Greater Sudbury city council is poised to halve Sudbury Community Arena rental rates to accommodate the filming of the ‘Letterkenny’ spin-off television show, an in-kind support of $50,000

With the production of the “Letterkenny” television series already a boon for Greater Sudbury, much is expected from “Shoresy,” which is currently being filmed in the city. 

So described Ward 7 Coun. Mike Jakubo, who introduced a successful motion during Tuesday night’s finance and administration committee meeting to offer the production in-kind support.

“This is a very small ask compared to what is leveraged from that and the local spending and the economic contribution,” he told his colleagues while presenting his motion. 

The motion seeks to halve Sudbury Community Arena rental rates for the ongoing filming of Shoresy, which is an in-kind contribution worth approximately $50,000. Although it still requires city council ratification, Tuesday’s unanimous support points to the likelihood it passes.

Based on a side character in the Sudbury-shot Letterkenny series whose face is never shown, Shoresy is currently being filmed at the downtown arena. 

The production company behind the project, New Metric Media, has spent $40 million on productions in Greater Sudbury and Northern Ontario since 2016, Jakubo said, adding that the production of Shoresy alone will contribute $4.8 million into the regional economy.

This includes $2.3 million on labour, Jakubo said. 

“Good, skilled jobs that can be well developed in the industry and used on other productions in the future to really build that film infrastructure in our community,” Jakubo said.

Following Tuesday’s meeting, Jakubo told Sudbury.com that while Letterkenny has contributed greatly to the region over the years, Shoresy brings a whole new “intangible benefit” because it’s set in the city and region, which will result in free marketing throughout North America.

The production builds upon a forward momentum the city has been maintaining for the past several years during which he said the local film industry has grown by “leaps and bounds.”

Any new productions the city is seeing “really have the benefit of being able to tap into a well-established filming industry infrastructure in our city and in northern Ontario,” he said.

“You have worldwide organizations that have set up shop here so it’s really easy to get equipment and talent when you need it on time.”

Jakubo’s motion notes that the city’s support would be timely, in that New Metric Media’s grant request from the province’s Northern Ontario Heritage Fund Corporation film fund program came in lower than requested.
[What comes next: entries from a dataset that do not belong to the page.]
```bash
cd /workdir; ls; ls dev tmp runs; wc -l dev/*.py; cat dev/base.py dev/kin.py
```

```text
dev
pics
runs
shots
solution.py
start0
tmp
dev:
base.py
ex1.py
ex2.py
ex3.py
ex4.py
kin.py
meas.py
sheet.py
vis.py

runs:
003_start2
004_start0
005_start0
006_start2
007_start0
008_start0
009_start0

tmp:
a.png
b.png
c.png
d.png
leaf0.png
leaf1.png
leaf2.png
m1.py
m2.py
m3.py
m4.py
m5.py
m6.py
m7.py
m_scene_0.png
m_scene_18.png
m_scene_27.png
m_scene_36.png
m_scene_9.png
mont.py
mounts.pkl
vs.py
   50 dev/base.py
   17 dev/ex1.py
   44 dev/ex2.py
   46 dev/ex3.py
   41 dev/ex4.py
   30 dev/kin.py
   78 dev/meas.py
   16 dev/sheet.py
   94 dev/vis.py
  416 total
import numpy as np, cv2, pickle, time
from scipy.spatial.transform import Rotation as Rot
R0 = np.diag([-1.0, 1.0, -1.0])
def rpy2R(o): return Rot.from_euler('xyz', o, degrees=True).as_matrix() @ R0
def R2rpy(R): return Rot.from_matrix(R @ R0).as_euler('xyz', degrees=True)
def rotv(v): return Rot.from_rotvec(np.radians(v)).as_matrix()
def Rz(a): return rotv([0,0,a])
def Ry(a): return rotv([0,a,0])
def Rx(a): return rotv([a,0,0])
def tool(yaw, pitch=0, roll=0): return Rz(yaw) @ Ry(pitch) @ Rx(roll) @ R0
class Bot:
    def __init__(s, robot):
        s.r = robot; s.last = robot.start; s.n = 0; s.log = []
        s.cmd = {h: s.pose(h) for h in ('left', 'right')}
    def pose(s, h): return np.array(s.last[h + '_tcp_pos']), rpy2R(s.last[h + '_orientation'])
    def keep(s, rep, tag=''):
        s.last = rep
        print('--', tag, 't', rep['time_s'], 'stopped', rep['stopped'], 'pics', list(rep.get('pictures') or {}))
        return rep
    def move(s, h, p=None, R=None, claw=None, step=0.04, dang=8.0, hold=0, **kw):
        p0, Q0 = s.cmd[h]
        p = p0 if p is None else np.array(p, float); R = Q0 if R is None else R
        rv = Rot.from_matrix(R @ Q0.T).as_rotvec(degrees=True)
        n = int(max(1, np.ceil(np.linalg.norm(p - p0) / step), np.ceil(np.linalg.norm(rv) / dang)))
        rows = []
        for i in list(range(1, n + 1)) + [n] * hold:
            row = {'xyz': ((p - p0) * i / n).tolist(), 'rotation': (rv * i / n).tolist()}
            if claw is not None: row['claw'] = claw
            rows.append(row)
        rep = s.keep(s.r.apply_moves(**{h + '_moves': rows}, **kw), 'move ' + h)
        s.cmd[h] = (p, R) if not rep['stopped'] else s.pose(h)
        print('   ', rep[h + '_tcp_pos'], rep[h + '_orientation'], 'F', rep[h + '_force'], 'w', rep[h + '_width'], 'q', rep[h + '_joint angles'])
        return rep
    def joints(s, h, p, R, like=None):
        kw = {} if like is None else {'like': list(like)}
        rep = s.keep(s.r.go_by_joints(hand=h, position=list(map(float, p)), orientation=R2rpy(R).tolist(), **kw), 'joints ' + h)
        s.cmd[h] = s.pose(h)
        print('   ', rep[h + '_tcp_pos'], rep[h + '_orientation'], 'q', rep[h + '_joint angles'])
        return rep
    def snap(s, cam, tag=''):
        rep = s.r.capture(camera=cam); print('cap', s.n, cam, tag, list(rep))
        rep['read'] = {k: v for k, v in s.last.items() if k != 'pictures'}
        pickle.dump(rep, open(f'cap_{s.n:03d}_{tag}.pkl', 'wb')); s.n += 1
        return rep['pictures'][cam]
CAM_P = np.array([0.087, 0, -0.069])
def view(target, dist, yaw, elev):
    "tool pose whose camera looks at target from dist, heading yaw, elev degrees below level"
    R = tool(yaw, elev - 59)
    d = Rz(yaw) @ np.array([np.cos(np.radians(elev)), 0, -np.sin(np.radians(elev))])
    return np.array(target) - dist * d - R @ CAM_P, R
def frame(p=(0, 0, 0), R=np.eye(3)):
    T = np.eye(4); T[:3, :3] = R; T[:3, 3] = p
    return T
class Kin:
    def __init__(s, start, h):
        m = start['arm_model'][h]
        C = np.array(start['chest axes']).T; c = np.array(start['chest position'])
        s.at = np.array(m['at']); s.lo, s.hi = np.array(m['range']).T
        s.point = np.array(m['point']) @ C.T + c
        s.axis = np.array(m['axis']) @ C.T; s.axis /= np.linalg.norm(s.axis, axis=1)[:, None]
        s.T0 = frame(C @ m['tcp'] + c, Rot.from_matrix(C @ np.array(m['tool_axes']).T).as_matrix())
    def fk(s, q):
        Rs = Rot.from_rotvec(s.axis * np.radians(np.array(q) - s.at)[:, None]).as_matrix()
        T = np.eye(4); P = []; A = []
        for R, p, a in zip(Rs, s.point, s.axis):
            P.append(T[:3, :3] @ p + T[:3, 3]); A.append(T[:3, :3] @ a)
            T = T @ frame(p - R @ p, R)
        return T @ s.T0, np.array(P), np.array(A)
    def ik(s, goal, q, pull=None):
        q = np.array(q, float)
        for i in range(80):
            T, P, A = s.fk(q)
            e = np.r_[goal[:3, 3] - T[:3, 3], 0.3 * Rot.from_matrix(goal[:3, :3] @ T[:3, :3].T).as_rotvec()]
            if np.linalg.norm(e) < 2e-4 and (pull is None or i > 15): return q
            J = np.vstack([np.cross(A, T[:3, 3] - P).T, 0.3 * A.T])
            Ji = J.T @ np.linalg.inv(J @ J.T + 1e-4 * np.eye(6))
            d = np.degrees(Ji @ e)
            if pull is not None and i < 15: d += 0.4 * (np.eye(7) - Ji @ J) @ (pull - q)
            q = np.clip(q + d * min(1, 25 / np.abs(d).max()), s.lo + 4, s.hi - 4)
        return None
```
“The company’s appeal for reconsideration has been declined and the reproduction is now facing a funding shortfall that threatens their ability to continue filming in Greater Sudbury this fall,” his motion reads.

This film fund is “of huge importance to the film industry in Northern Ontario,” Jakubo said, adding that this is why it’s important it is sustained.

This much is affirmed in his motion, which asks the municipality to express its support “by advocating to the Northern Ontario Heritage Fund Corporation and the Ontario government for the importance of the funding provided to the film and television industry in our community.”

Ward 2 Coun. Michael Vagnini built upon Jakubo’s motion by requesting that city administration investigate how the film fund program has changed in recent years, which he said should offer context for whatever advocacy the municipality might take part in. 

In conversation with Sudbury.com, Vagnini credited the provincial Liberals with helping build up the local film industry. His concern is that things are now moving in the other direction, which he said a report on how funding has actually changed should help clarify. 

Sudbury.com reached out to provincial spokespeople to seek this clarification. In response, a spokesperson issued a written statement that offered some context. 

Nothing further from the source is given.